Depths reduced to Chart Datum: a sounding like 3₅ indicates 3½ metres of water under Lowest Astronomical Tide (LAT) – which is commonly the Chart Datum.
An underlined sounding like 0₄ indicates a height of 40 cm above LAT. Heights above Chart Datum on drying areas are given in metres and decimetres. The metres figure is underlined.
Depths are given from 0.1 to 20.9 in metres and decimetres, and from 21 to 31 in metres and half metres. Greater depths are rounded down to the nearest safest metre (for example, 32.7 metres is rounded down to 32 metres).
The geographical position of a sounding is the centre of the depth figure.
Isobaths or contours: lines connecting positions with the same depth.
Heights reduced to chart datum: heights of for instance, lighthouses, mountains and cliffs are more often reduced to another datum such as Mean High Water (MHW) or Mean High Water Spring.
Tidal information: details of both the vertical (see Chapter 7see Chapter 7) and the horizontal (see Chapter 8see Chapter 8) movement of the water is often included in the chart.
Lighthouses, buoys & marks: characteristics of lights, buoys and marks, see Chapter 9Chapter 9.
Seabed qualities: pebbles, seaweed, rocks, wrecks, pipelines, sand and other seabed characteristics for anchoring.
Magnetic variation: angle between the "True North” and the “Magnetic North” varies in place and time. The local variation is indicated in the compass card / compass rose, see Chapter 3Chapter 3.
Landmarks & conspicuous positions on the shore: churches, radio masts, mountain tops, etc. that can be used for compass bearings and other means of navigation, these will be put to good use in Chapter 4Chapter 4.

Coordinates and positions

A pair of nautical dividers (single handed dividers) is used to obtain precise coordinates from the chart.

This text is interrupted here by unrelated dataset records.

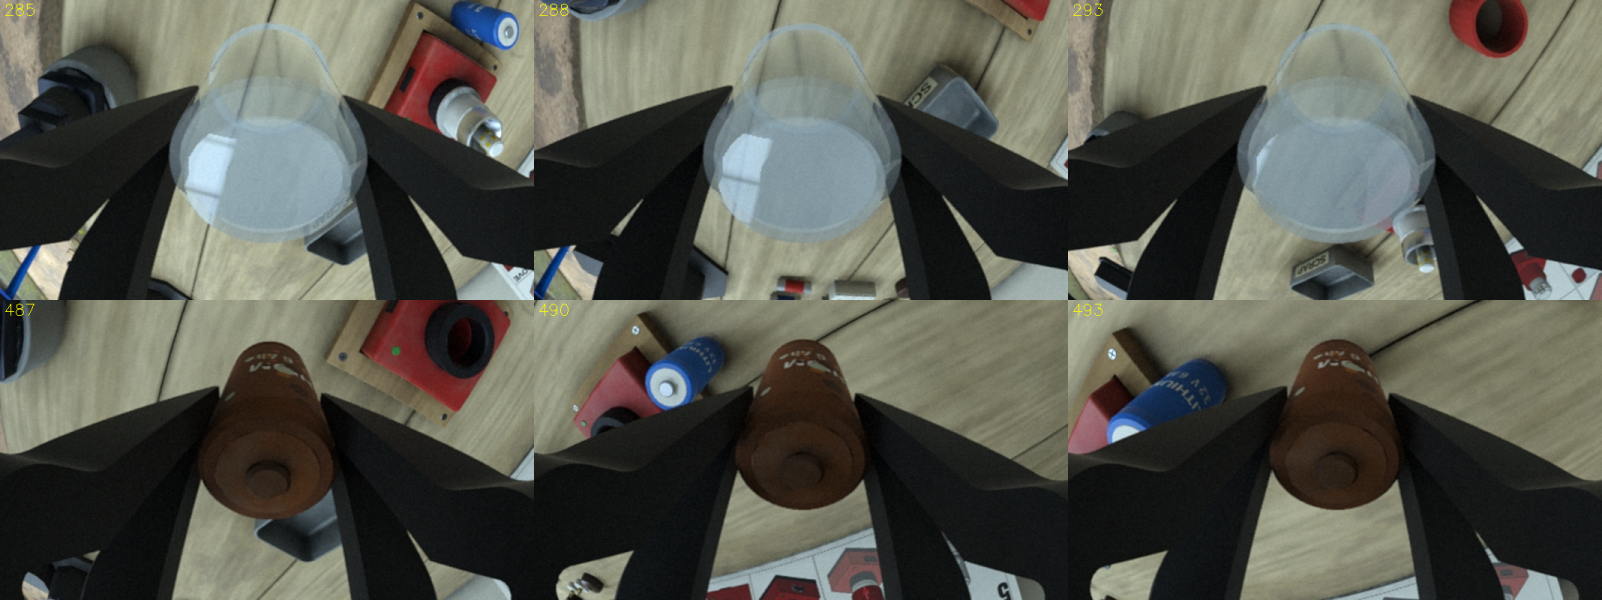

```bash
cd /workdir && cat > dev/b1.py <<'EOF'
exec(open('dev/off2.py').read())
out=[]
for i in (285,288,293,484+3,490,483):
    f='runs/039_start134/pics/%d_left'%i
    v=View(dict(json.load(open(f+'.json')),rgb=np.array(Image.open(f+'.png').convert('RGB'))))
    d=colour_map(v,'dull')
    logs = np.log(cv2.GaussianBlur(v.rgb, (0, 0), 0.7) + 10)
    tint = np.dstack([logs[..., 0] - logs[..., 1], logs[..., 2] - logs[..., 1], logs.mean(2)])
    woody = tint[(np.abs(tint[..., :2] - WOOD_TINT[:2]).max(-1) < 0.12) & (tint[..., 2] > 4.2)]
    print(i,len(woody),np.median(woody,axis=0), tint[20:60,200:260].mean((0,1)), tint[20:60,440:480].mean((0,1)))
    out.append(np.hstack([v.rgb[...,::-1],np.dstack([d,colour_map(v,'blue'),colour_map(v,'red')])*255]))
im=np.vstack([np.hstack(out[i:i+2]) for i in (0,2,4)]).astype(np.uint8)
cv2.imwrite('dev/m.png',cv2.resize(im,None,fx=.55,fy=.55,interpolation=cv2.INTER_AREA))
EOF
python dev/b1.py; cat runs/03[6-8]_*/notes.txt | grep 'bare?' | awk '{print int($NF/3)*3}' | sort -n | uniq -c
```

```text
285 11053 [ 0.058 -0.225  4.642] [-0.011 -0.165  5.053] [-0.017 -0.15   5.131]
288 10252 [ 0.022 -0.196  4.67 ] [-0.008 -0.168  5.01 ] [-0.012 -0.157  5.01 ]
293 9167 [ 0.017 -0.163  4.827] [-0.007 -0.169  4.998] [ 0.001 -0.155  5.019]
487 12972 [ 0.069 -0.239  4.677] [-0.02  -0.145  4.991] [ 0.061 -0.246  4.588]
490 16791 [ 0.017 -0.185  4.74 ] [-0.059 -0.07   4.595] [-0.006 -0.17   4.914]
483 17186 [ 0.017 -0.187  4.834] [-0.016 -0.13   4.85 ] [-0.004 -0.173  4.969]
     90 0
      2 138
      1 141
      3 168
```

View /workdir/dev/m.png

This device enables you to take the distance between that particular position and the closest grid line, see Figure 2.5 below. You then place the dividers on the scale with one end on this grid line, leaving the other end precisely at your coordinate. Do this twice to get both latitude and longitude at the scale on the edge of the chart.

Following you will find some examples, an excerpt from the PDFs :

Navigation chart, coordinates, using dividers — **Figure 2.5 – Using a pair of nautical dividers**
to plot coordinates on the chart.
or to find coordinates of a symbol or location from the chart.

Plotting a position onto the chart is done by reversing this method.

Some chart symbols come with a line and circle indicating the precise location, like the “Radio mast”, otherwise the center of the symbol, or its placeholder, is the precise location.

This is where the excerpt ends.